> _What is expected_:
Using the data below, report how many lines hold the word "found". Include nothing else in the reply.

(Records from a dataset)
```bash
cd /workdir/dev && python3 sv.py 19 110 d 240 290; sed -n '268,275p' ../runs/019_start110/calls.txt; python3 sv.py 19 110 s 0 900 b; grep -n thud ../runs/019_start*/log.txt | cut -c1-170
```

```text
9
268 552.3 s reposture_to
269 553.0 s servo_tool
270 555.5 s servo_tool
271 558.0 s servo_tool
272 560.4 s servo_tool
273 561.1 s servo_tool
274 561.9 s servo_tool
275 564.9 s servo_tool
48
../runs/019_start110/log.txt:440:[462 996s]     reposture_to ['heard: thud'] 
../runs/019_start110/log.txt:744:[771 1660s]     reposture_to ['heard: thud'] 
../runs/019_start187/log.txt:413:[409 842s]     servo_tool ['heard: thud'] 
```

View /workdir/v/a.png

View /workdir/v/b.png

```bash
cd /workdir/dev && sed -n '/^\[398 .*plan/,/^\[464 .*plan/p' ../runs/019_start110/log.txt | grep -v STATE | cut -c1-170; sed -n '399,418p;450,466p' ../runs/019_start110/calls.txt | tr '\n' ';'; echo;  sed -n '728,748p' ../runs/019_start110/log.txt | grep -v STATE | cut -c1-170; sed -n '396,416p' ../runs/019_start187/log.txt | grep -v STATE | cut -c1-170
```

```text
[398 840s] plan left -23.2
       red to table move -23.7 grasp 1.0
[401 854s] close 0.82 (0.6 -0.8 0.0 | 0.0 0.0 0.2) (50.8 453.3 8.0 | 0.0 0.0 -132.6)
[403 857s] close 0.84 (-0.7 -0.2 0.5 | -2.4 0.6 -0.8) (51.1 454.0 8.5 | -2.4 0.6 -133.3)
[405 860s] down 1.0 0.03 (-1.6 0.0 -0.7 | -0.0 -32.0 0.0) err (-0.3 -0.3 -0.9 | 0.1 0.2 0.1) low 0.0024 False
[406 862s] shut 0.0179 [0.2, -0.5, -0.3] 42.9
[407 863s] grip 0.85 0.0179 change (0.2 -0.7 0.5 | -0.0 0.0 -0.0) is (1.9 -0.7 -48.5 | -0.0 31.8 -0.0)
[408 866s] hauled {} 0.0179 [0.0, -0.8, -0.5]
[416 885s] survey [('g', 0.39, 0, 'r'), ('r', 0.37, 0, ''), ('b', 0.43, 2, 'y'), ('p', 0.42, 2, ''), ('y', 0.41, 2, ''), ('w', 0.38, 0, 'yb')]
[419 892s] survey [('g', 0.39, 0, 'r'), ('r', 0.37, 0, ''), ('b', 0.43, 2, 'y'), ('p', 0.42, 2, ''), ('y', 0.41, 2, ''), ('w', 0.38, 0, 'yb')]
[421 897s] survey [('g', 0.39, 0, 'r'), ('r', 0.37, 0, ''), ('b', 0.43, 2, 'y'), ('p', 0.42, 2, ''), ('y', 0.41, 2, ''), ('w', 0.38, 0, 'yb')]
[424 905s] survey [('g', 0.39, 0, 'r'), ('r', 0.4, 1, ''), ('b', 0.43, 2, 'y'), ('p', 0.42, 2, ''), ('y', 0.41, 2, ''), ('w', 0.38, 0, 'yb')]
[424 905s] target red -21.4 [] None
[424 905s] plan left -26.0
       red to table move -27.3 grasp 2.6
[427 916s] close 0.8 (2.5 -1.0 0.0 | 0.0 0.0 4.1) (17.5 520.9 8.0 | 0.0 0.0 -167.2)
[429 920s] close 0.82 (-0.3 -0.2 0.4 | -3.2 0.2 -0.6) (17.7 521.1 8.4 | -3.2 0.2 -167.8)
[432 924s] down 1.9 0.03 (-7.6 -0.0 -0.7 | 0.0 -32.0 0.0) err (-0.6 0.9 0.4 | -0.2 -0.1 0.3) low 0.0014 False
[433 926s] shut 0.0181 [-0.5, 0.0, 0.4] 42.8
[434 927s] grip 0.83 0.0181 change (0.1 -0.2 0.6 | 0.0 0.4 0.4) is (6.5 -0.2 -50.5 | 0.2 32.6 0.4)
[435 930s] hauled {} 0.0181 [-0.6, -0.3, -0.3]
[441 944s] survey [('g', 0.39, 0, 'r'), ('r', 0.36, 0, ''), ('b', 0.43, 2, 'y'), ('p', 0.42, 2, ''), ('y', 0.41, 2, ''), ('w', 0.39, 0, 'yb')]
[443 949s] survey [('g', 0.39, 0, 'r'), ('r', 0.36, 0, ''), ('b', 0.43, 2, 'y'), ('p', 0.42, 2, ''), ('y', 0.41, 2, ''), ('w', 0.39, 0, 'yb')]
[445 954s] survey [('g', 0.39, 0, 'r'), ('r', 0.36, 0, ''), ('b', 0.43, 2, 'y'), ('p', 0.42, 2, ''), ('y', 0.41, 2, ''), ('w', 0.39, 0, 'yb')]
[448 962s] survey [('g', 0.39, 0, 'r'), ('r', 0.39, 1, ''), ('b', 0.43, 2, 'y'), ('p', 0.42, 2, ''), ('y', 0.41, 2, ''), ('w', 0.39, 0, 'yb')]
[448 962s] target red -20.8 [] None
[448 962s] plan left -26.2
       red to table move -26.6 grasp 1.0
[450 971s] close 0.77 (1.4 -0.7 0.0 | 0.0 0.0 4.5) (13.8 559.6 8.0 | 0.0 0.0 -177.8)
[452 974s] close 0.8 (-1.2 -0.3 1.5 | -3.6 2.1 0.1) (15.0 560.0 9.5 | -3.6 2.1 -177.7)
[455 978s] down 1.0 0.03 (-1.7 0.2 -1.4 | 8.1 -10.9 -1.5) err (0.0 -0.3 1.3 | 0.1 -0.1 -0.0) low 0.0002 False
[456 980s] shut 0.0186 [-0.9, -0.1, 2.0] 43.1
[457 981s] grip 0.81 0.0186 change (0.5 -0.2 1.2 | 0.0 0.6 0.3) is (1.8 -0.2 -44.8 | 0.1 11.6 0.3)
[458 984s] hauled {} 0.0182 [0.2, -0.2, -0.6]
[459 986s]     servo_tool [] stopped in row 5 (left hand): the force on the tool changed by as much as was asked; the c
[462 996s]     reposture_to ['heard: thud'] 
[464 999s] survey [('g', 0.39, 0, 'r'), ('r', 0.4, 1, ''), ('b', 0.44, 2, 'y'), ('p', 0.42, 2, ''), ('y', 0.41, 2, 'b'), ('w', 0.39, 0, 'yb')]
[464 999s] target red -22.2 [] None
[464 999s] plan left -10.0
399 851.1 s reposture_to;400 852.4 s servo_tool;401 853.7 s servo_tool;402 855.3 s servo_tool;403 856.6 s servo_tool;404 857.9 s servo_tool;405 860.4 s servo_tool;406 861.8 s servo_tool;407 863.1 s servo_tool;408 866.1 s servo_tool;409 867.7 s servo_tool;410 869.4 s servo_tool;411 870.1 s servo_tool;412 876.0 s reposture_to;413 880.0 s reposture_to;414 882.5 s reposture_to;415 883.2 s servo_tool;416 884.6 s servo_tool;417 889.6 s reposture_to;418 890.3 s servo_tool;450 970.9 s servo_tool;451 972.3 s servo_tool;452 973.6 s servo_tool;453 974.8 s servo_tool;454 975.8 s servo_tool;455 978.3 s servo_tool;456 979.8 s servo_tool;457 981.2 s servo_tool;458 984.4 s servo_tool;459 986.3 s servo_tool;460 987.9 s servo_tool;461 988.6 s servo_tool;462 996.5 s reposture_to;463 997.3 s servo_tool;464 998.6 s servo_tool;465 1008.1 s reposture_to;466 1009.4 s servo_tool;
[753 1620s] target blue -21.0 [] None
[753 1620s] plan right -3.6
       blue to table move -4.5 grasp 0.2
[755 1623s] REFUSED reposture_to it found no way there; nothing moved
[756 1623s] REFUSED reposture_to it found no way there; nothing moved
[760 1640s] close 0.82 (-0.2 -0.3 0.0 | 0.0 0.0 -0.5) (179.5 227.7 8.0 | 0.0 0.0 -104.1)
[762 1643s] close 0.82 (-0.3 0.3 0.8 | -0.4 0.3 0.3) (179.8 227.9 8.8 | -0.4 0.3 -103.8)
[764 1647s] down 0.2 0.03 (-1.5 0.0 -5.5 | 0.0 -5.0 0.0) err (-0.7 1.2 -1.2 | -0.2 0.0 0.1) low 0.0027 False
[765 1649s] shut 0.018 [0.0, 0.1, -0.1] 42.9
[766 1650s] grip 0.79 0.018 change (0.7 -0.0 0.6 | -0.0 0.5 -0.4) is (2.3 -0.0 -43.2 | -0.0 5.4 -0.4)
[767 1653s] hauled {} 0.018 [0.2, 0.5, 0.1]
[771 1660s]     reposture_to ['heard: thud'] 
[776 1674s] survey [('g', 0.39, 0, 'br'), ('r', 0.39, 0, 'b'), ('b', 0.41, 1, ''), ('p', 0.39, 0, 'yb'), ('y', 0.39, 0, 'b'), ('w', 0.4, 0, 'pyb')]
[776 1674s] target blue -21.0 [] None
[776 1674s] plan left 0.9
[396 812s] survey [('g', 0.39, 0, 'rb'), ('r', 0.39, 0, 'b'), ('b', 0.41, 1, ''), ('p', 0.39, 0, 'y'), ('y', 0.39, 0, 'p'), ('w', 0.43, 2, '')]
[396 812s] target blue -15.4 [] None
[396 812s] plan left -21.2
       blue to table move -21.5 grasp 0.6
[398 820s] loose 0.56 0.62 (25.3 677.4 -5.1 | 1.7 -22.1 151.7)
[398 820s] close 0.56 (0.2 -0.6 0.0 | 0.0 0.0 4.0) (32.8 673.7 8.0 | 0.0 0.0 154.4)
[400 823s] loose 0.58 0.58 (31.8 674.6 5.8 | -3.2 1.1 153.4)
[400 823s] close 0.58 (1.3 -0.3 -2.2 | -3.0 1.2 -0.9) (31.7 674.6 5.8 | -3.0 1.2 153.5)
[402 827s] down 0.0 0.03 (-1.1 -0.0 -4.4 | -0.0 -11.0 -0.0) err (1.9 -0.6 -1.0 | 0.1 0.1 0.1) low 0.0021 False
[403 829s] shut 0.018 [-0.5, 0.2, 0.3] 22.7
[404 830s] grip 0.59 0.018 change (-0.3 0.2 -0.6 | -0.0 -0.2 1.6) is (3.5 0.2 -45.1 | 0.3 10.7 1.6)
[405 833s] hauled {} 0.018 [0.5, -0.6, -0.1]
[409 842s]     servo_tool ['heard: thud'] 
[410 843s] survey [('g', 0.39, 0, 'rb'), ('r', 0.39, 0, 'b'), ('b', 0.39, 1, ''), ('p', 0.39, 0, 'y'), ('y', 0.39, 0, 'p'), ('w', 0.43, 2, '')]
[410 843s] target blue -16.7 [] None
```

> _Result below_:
2